Après plusieurs semaines de détention, les hautes personnalités saoudiennes, détenues à l’hôtel du Ritz-Carlton de Riyad dans le cadre de l’opération anti-corruption, ont été libérées.

Fait inédit, les autorités saoudiennes avaient arrêté, le 4 novembre, près de 200 personnalités publiques, dont 11 princes, 4 ministres en exercice, des dizaines d’anciens ministres et des hommes d’affaires dans le cadre d’une vaste campagne de lutte contre la corruption lancée par le puissant prince héritier Mohammed ben Salmane, 32 ans.

L’interpellation de ces hautes personnalités, qui étaient détenues dans le célèbre palace Ritz-Carlton de la capitale saoudienne fermé au public et transformé à l’occasion en « prison dorée », mais aussi dans d’autres lieux, avait suscité des inquiétudes sur la lutte du pouvoir au sein de la famille régnante.

Le gouvernement saoudien avait déclaré que les arrestations faisaient partie d’un grand projet visant à renforcer la transparence, la responsabilité et la bonne gouvernance et à lutter contre la corruption.

Selon le procureur général saoudien, Saoud Al-Mojab, le montant total des sommes détournées durant des décennies est estimé à plus de 375 milliards de riyals (100 milliards de dollars USD).

Outre le milliardaire Al-Walid bin Talal, les principales personnalités libérées sont le prince Mutaib bin Abdullah bin Abdulaziz, ex-ministre de la Garde nationale, ses deux frères, les princes Mishaal et Faisal, ainsi que le ministre d’Etat actuel, et ancien ministre des Finances, Ibrahim bin Abdulaziz bin Abdullah Al-Assaf.

Le procureur général précisé que les accords conclus avec certains suspects allaient permettre aux autorités de récupérer plus de 400 milliards de riyals (107 milliards de dollars), remboursés sous forme d’avoirs immobiliers, commerciaux, en titres et en espèces.

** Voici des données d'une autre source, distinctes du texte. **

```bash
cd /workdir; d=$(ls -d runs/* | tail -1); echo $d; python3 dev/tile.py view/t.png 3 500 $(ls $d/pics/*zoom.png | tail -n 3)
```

Le plus médiatisé d’entre eux, le prince Al-Walid ben Talal, 62 ans, cousin du prince héritier, a été libéré samedi après avoir conclu un « arrangement » avec les autorités dont la teneur n’a pas été divulguée. Il fait partie des plus grandes fortunes mondiales.

Le procureur a indiqué que tous les individus pour lesquels les accusations n’étaient « pas suffisamment fondées » et qui ont conclu des accords avec les autorités après qu’ils ont « admis les accusations de corruption » contre eux, ont été libérés.

Toutefois, 56 personnes resteront en détention car ils seraient impliquées dans « d’autres dossiers criminels en cours », et afin de « poursuivre le processus d’enquête ».